Biomechanics and Motion Analysis

Magnetic Resonance Elastography

Principal Investigator: Kai-Nan An, Ph.D.
Project Coordinator: Frank Chen — chen.qingshan@mayo.edu

Magnetic Resonance Elastography (MRE) is a novel technique for non-invasively measuring the stiffness of biological tissues. The technique employs standard MRI equipment with a gradient-coupled vibration that causes shear waves in the test material. These shear wave are then used to calculate the material's stiffness based on the principle that a stiffer material has a longer wavelength. MRE has potential as a diagnostic tool in muscle disease such as stroke, hyperthyroidism, disuse atrophy, or paralysis.

Figure 33:     a) oblique plane through calf muscle, showing extensor digitorum longus (EDL), extensor hallucis longus (EHL), soleus (sol) and medial gastrocnemius (MG), b) line profile drawn through the MRE image of the extensor digitorum longus, c) sine wave from line profile drawn through the EDL.
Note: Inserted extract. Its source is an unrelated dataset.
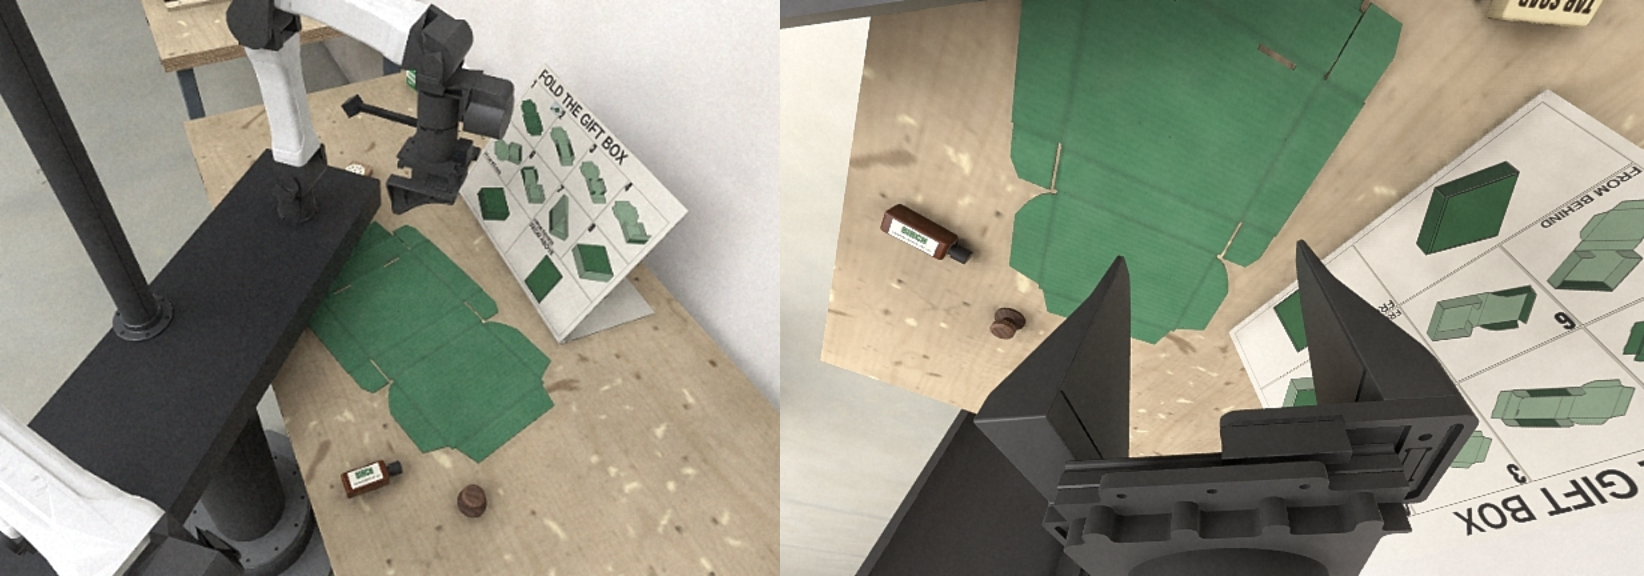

A series of agarose gel phantom studies were completed to evaluate MRE. Dynamic mechanical analysis (DMA) is used to measure the dynamic shear modulus of the gel. We discovered that shear strain, strain rate, sample thickness and compressive clamping strains affecting the repeatability and accuracy of the DMA shear modulus measurement.

In addition to the phantom study, an extensive patient study is being conducted. The effect of (1) stroke, (2) disuse atrophy, (3) myofascial pain and hyperthyroidism on muscle stiffness is being investigated. This year we focused our efforts on improving data collection and analysis techniques while testing healthy, asymptomatic volunteers. An example of shear waves in an oblique plane through healthy calf muscle is shown in Figure 33.